Tufts University have assembled approved links to websites and videos on topics of interest to parents. It is also used by students and professionals in the fields of child development, education, and psychology. All the sites and videos listed on the WebGuide have been systematically evaluated by graduate students. In order to ensure reliability, the evaluation system includes criteria such as the inclusion of citations in peer-reviewed journals.

This really is a very reliable resource for students and workers’ continuing professional development (CPD). It is easy to navigate, with drop-down menus across the top of the site. For example, ‘Health’ includes ADHD, Autism and Aspergers.

The WebGuide has been systematically evaluating links since 2001, so it has now amassed a substantial collection. Tufts’ evaluation criteria are rigorous, but I think that if it were to have begun today it might have indicated whether each resource was open-access or not.

Viewing the WebGuide from Europe, I can’t help wishing we had a comparable directory for resources outside the USA.

Access the WebGuide at: http://www.cfw.tufts.edu

OPENPediatrics

3d585a21-b04b-4305-8afe-5196323566aeThere is a shortage of physicians and nurses across the world skilled in the care of ill children, and training on how to expertly treat children with life-threatening illnesses is only available at relatively few teaching hospitals across the world.

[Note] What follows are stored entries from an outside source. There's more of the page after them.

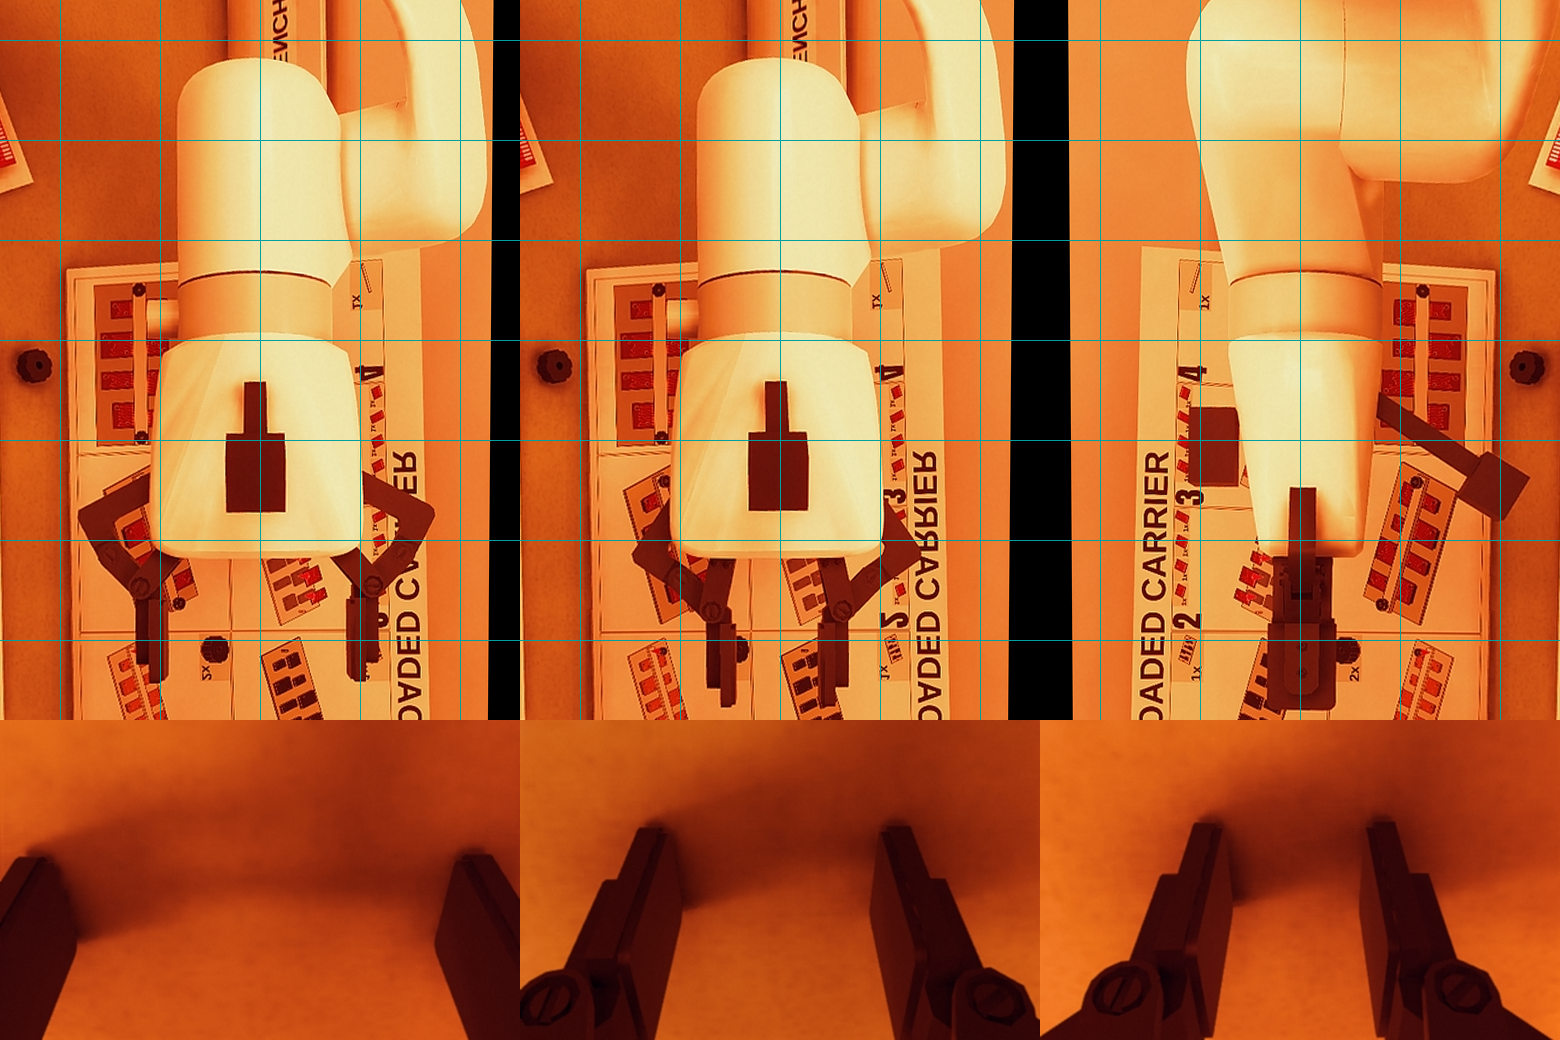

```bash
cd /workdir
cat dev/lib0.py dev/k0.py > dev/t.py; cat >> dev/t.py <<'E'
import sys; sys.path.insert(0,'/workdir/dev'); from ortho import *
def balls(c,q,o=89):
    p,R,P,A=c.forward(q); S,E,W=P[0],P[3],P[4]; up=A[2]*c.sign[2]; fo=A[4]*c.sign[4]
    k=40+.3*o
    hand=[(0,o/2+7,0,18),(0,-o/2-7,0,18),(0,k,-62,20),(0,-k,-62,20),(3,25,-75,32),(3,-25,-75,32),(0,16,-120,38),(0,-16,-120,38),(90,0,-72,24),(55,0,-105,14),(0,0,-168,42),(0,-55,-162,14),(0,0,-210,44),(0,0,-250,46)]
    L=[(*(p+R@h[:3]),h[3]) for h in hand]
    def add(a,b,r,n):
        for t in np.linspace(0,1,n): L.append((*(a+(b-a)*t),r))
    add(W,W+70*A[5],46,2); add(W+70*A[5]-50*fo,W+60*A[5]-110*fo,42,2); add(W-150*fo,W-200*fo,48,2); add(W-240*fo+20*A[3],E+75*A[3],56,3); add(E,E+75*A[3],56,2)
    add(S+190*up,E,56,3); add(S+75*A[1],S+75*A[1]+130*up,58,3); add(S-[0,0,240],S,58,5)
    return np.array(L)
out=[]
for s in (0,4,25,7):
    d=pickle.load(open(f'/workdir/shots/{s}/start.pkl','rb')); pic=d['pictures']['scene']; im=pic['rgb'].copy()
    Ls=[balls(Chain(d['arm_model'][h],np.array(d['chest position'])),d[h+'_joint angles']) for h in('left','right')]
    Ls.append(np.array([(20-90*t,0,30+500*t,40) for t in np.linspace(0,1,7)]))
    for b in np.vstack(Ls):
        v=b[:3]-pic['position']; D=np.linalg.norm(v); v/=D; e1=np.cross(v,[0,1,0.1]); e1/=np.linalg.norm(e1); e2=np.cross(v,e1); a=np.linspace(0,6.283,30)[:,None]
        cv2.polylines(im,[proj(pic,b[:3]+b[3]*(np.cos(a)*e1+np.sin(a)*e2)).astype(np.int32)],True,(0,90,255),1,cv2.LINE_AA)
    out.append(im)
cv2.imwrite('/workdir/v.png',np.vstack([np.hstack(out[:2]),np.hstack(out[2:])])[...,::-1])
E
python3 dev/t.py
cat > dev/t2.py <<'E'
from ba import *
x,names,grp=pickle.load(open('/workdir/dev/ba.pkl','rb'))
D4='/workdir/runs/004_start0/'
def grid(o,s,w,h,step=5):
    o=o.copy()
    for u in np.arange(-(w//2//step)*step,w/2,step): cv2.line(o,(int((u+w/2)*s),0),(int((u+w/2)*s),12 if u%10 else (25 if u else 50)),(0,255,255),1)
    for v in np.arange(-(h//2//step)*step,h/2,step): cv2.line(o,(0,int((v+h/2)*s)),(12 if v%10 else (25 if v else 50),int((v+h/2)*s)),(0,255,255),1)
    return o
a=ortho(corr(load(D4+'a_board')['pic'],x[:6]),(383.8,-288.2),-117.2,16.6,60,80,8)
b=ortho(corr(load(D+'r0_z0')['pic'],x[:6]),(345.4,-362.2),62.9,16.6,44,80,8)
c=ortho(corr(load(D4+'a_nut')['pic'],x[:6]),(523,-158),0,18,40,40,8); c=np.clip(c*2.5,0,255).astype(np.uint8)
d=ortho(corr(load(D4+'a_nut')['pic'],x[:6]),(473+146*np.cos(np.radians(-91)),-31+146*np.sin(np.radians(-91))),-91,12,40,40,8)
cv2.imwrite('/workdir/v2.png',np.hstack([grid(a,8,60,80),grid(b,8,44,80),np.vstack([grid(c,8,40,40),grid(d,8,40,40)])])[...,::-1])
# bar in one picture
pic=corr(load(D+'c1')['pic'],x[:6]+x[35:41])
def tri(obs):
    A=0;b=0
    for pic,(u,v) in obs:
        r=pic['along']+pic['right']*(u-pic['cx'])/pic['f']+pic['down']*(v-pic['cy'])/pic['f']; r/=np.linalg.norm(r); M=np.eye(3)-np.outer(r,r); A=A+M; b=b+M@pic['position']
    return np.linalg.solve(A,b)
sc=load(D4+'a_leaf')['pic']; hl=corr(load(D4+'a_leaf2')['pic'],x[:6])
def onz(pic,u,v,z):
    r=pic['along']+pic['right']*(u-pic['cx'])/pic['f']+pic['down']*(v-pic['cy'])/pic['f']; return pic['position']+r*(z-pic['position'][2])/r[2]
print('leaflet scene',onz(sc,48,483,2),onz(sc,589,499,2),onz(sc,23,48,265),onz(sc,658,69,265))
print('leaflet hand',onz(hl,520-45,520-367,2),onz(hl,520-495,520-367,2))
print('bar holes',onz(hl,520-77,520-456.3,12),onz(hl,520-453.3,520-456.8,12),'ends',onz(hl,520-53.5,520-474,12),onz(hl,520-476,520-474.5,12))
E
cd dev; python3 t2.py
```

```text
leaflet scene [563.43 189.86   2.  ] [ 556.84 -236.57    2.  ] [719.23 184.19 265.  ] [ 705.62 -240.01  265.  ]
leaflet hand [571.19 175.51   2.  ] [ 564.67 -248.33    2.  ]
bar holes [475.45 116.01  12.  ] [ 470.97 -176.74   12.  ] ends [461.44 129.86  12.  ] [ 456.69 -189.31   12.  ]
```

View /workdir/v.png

In response to these needs, Boston Children’s Hospital and IBM launched OPENPediatrics – a peer-reviewed, open-source, and not-for-profit education platform providing information on best practices for the care of critically ill children to healthcare providers around the world.

The OPENPediatrics platform focuses on three things:

  • giving doctors access to the data-driven tools they need to make critical decisions
  • providing a structured learning program for doctors to gain advanced training, and
  • providing access to a global community focused on the care of critically ill children.

Access the OPENPediatrics website at: http://openpediatrics.org/

Some of the resources created for the OPENPediatrics site — including those in the new multimedia library — are now being made available to the general public as well. Alongside the monthly expert videos, there are an initial 48 animations and illustrations (with many more to follow) which have been released under a Creative Commons CC BY-NC-SA licence so that clinicians and academics may use them in their own instructional materials. As the platform grows, content will extend beyond critical care.

Overall, OPENPediatrics is a very impressive innovation and it is easy to imagine the model being applied to other health disciplines around the world.